“Effectiveness Deadline” means, with respect to the Shelf Registration Statement or New Registration Statement, sixty (60) days following the Filing Date; provided, however, that if the Company is notified by the SEC (either orally or in writing, whichever is earlier) that the Shelf Registration Statement or the New Registration Statement will not be reviewed or is no longer subject to further review and comments, the Effectiveness Deadline as to such Shelf Registration Statement shall be the fifth (5th) Business Day following the date on which the Company is so notified if such date precedes the dates otherwise required above; provided, further, that if the Effectiveness Deadline falls on a Saturday, Sunday or other day that the SEC is closed for business, the Effectiveness Deadline shall be extended to the next Business Day on which the SEC is open for business; provided, further, that if the SEC is closed for operations due to a government shutdown or lapse in appropriations, the Effectiveness Deadline shall be extended by the same amount of days that the SEC remains closed for operations and provided, further, that if the Shelf Registration Statement or the New Registration Statement is reviewed by the SEC, the fifth (5th) Business Day following the completion of such review.

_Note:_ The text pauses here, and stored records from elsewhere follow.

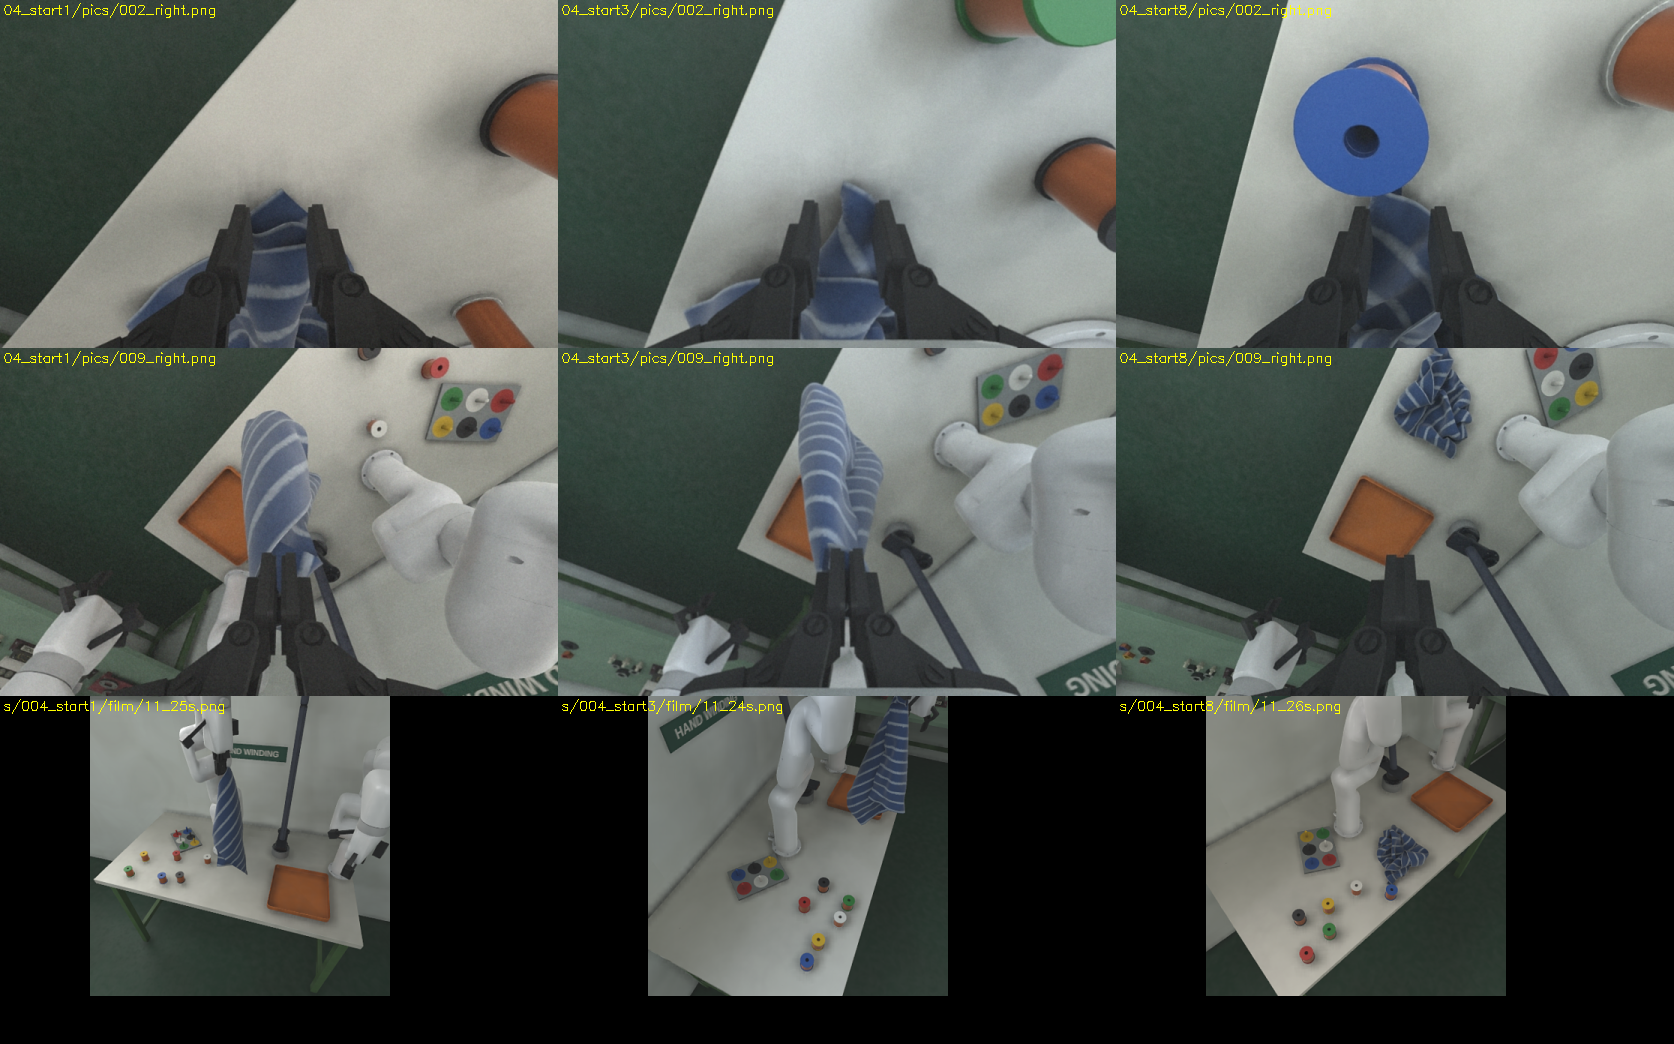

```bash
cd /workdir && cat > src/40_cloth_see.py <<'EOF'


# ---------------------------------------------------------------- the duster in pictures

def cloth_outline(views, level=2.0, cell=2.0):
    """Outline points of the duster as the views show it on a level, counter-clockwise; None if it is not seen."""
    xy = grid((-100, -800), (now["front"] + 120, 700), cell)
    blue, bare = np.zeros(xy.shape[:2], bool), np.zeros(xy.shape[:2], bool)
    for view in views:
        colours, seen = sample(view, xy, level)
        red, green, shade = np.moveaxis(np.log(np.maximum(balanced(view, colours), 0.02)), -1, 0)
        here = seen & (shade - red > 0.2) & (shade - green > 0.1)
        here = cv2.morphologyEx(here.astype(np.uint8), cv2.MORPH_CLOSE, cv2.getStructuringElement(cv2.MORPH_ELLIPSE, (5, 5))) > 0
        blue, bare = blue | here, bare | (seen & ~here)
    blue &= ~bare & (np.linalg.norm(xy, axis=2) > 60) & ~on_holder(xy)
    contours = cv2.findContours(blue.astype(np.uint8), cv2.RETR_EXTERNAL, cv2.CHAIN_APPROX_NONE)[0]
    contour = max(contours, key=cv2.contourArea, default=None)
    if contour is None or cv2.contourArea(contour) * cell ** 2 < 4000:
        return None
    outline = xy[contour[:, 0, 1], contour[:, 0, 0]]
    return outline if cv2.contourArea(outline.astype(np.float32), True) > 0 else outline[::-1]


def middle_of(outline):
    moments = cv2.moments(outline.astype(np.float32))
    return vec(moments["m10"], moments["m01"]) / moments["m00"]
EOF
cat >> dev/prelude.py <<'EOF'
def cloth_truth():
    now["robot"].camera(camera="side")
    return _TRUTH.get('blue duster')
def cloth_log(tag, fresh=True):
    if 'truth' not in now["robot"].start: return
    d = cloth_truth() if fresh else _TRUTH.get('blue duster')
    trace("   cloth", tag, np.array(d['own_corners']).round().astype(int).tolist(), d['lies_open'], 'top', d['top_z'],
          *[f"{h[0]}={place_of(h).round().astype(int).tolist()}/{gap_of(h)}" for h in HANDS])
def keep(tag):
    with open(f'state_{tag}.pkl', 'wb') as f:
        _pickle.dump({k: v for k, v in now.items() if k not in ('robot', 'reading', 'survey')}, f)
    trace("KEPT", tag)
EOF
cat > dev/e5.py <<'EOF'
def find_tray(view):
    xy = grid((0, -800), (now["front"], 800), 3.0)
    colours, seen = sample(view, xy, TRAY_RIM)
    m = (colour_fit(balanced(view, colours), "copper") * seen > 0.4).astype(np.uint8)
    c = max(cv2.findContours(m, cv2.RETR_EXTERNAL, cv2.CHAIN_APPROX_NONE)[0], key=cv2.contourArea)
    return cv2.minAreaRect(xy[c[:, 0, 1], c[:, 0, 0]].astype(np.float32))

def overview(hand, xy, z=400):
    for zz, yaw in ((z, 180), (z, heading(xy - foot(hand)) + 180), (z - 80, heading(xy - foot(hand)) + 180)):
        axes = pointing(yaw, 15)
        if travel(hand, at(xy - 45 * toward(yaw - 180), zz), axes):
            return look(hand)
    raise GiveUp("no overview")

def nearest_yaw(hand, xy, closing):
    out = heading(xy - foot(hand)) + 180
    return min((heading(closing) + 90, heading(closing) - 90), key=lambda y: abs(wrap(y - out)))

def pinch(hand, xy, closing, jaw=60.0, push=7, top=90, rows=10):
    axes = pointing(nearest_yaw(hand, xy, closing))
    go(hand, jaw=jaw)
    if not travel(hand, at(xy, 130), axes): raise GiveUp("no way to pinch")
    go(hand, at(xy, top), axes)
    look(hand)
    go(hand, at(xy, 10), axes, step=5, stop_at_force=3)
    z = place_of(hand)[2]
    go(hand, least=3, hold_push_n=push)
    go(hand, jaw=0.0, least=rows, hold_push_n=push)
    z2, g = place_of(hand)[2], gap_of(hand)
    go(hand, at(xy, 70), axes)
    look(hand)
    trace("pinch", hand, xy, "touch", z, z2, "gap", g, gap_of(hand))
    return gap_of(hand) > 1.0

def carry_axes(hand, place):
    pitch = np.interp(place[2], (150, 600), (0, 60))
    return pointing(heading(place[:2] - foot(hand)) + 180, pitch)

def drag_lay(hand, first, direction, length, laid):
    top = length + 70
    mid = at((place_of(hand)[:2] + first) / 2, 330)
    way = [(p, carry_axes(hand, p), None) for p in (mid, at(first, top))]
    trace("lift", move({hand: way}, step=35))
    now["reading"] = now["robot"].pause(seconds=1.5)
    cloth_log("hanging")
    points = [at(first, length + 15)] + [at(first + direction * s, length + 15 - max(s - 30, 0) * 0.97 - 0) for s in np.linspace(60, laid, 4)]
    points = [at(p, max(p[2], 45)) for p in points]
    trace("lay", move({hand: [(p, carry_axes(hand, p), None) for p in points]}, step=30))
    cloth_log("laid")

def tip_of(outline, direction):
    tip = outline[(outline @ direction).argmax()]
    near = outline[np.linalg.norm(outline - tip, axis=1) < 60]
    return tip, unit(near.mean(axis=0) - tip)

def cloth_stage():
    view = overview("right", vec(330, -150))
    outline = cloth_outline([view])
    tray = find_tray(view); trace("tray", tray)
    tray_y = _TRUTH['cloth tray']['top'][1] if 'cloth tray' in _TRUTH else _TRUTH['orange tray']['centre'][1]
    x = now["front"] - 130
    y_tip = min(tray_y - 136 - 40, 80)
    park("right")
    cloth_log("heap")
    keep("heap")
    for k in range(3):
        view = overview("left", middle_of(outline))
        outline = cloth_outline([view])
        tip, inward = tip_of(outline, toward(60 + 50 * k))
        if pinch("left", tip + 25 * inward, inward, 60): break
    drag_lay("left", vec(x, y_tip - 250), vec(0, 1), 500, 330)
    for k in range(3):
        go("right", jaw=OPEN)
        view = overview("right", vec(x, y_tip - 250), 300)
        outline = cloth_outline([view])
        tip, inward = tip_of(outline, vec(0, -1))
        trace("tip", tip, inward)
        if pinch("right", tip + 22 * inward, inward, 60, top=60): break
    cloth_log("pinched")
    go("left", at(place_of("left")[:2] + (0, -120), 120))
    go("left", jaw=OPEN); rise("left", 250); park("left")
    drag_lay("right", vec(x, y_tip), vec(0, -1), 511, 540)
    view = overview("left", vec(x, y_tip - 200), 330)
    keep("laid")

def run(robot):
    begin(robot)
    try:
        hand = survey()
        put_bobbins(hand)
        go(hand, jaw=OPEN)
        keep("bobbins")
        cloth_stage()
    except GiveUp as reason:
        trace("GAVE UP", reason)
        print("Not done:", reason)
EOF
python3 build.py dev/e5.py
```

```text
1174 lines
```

“Effectiveness Period” has the meaning set forth in Section 2.1(b)(i).
“Event” has the meaning set forth in Section 2.1(d).
“Event Date” has the meaning set forth in Section 2.1(d).
“Exchange Act” means the Securities Exchange Act of 1934, as amended, and the rules and regulations of the SEC promulgated thereunder.
“Filing Deadline” has the meaning set forth in Section 2.1(a).
“FINRA” means the Financial Industry Regulatory Authority.
“Form S-3” means such form under the Securities Act as in effect on the date hereof or any successor or similar registration form under the Securities Act subsequently adopted by the SEC that permits inclusion or incorporation of substantial information by reference to other documents filed by the Company with the SEC.
“Free Writing Prospectus” means an issuer free writing prospectus, as defined in Rule 433 under the Securities Act, relating to an offer of Registrable Securities.
“Holder” means any Purchaser or its permitted assignee owning or having the right to acquire Registrable Securities.
“Liquidated Damages” has the meaning set forth in Section 2.1(d).
“Losses” has the meaning set forth in Section 2.5(a).
“New Registration Statement” has the meaning set forth in Section 2.1(a).
“Participating Holder” means with respect to any registration, any Holder of Registrable Securities covered by the applicable Registration Statement.
“Person” shall mean an individual, partnership, corporation, limited liability company, business trust, joint stock company, trust, unincorporated association, joint venture or any other entity or organization.